# Forces, Trains and Friction

## Homework Statement

A locomotive accelerates a 25 car train along a level track. Every car has a mass of 6.8 * 104 kg and is subject to a friction force f = 250v where the speed v is in meters per second and the force f is in newtons. At the instant when the speed of the train is 42 km/h, the magnitude of the acceleration is 0.20 m/s2.
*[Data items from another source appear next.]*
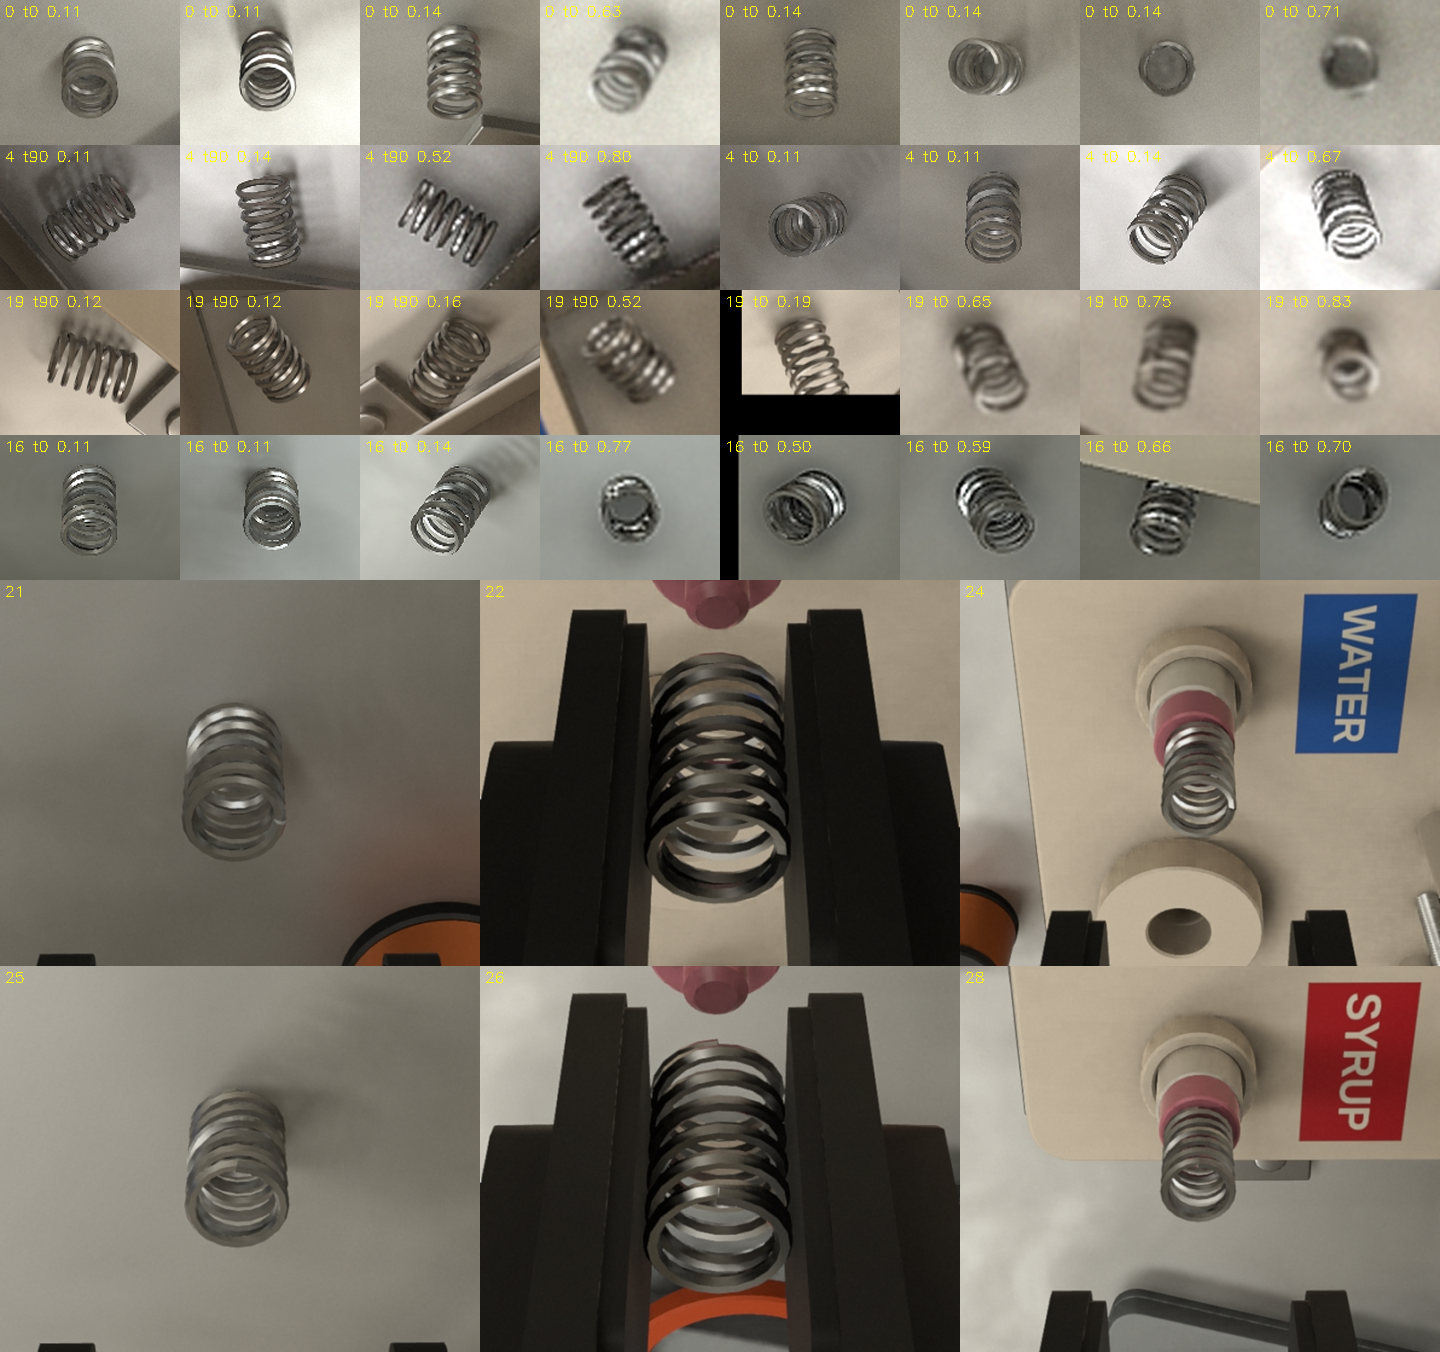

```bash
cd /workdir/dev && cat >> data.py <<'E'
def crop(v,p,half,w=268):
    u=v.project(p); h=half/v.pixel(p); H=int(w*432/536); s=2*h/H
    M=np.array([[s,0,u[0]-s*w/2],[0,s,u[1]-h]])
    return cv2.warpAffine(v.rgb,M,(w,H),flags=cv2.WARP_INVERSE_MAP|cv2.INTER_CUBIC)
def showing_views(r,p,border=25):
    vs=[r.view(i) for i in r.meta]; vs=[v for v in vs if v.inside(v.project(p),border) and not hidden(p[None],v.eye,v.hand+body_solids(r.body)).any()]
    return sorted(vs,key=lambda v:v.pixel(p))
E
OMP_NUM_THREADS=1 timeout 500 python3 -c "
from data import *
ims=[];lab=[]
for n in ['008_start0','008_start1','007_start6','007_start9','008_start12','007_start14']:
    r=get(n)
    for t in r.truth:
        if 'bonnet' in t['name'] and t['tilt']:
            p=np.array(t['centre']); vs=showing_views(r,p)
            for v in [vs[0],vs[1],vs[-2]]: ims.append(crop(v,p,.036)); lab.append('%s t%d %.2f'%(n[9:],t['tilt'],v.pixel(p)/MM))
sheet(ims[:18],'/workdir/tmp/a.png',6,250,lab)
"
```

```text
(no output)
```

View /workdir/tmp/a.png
(a) What is the tension in the coupling between the first car and the locomotive?
I got 412875 N
(b) If the tension is equal to the maximum force the locomotive can exert on the train, what is the steepest grade up which the locomotive can pull the train at 42 km/h?
This is the part I need help with

f = 250*v
v = 11.66 m/s

## The Attempt at a Solution

Ok, for the first part,
Net Force = F - f(riction)
ma=F-f
ma+f=F
because there are 25 cars, each with its own mass and friction...
25(m)a + 25(250v) = F
25(6.8 E4)(0.2) + 25(250*11.66) = F
412875 = F

For the second part, I drew the following diagram, which should show up as an attachment.
I forgot to draw in the theta, but oh well.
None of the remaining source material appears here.